Downside for the British Pound
The GBP to USD exchange rate has bounced back, bolstering the dollar in back-and-forth volatility reminiscent of a tennis match. After building strength last week, the British pound has started to reflect the Bank of England’s zero rate.
In a report published yesterday, the Bank of England (BoE) outlined the potential risk of a global slowdown. Meanwhile, the possibility of a Brexit remains present as the referendum to be held on June 23 approaches. (Source: “Sluggish services sector performance in March hints at UK slowdown,” The Guardian, April 5, 2016.)

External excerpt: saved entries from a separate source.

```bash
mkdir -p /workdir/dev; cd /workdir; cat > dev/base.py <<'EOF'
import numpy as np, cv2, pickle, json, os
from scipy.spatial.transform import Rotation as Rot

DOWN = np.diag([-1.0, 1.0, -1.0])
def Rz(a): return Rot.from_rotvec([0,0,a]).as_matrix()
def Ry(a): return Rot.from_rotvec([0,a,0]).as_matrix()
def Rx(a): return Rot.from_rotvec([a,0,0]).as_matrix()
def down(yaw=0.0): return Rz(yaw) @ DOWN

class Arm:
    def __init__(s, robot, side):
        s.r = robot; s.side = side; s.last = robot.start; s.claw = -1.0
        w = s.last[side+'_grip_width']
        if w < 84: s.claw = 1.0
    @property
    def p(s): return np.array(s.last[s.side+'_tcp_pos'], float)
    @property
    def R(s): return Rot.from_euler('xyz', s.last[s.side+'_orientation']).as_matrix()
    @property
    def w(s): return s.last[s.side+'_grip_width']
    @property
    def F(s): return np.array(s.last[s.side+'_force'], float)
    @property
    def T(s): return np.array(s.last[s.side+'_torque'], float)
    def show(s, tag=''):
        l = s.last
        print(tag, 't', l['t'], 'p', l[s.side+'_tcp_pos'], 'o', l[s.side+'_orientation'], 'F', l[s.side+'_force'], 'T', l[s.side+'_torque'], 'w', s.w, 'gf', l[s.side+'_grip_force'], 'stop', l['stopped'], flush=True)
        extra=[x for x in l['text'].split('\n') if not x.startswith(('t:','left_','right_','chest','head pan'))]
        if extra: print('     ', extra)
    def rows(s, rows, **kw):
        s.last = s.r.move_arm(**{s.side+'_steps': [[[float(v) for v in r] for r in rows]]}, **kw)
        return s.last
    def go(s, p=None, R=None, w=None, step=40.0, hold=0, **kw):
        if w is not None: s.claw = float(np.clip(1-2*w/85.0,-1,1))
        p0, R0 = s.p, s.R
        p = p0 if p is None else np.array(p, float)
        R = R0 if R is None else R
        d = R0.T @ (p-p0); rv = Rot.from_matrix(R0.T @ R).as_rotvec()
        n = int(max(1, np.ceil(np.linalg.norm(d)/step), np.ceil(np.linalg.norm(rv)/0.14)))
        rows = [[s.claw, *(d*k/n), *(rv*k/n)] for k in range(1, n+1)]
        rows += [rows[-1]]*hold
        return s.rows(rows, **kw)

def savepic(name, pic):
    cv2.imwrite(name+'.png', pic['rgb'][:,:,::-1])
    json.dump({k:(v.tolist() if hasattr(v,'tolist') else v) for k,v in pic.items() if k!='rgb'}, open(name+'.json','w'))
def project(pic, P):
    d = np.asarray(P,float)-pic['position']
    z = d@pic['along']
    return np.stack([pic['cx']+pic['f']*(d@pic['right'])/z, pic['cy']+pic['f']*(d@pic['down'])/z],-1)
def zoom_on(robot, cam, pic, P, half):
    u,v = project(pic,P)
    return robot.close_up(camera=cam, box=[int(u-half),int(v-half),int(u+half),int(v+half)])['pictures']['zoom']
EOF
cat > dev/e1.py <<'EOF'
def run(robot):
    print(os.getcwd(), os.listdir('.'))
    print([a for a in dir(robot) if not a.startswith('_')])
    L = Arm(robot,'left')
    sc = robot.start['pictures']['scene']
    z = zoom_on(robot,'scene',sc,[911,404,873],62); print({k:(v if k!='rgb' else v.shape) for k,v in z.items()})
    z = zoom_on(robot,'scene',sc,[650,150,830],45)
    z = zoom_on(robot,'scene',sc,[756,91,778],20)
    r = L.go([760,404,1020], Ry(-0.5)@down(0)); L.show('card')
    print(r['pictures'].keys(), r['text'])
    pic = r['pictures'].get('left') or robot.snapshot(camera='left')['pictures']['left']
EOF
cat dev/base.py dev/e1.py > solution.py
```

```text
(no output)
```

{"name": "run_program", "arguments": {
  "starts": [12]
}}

The U.S. dollar, meanwhile, continues its recovery on the back of the publication of strong employment figures in the United States. The U.S. Department of Labor reported the creation of 215,000 non-farm jobs in March, which was higher than consensus expectations that anticipated 205,000 new jobs. (Source: “US economy adds 215,000 jobs as unemployment rate inches up to 5%,” The Guardian, April 2, 2016.)
Meanwhile, the recent Brussels attacks have raised the prospect of a rise in hostility of public opinions over immigrants and refugees in the U.K. This is the very sort of thing that could swing voters in favor of a “Brexit” in the upcoming referendum over the U.K. exiting the European Union. The closer the outcome weighs in favor of a Brexit, the more the GBP/USD rate moves in favor of a stronger dollar and a collapse of the British pound.
From a technical analysis perspective, the GBP/USD confirms the downside risk in the medium term, pressing the rate below $1.424. There is some support at $1.413 but $1.400 might be possible.
However, the British political situation could heat up, placing downside pressure on the British pound. British Prime Minister David Cameron is under pressure and scrutiny, as he is one of the people affected by the so-called Panama Papers through his father Ian. The files accuse him of hiding his financial fortune from British tax authorities for years. Cameron’s timid response betrays the fact that other important figures in his party could be involved in the scandal. The more directly implicated Prime Minister of Iceland, David Gunnlaugsson, has already resigned just two days after news of the allegations first broke. Cameron could have a similar fate.
Going back to the Brexit, Cameron is the government’s primary representative arguing against the referendum. Likewise, the governor of the Bank of England, Mark Carney, has warned the British financial establishment that the U.K.’s potential exit from the European Union represents the biggest internal threat to Britain’s financial stability. (Source: “Mark Carney Says Brexit Is Biggest Domestic Risk to U.K. Financial Stability,” The Wall Street Journal, March 8, 2016.) Simply put, the pound sterling will be the main victim of a Brexit scenario.
Indeed, the fortune of the GBP owes less to the Bank of England’s economic indicators and more to the dollar’s depreciation resulting from the Fed’s low interest rate policy. Therefore, the GBP’s bullish tide could be rather short-lived. The cable (GBP/USD pair) will become more volatile as the June referendum approaches. Indeed, the fear in the U.K. is palpable, as almost all of the financial institutions have urged the British to vote in favor of keeping the U.K. in the European Union in June’s referendum.
At the very least, the short-term fate of the GBP/USD could be decided on June 23.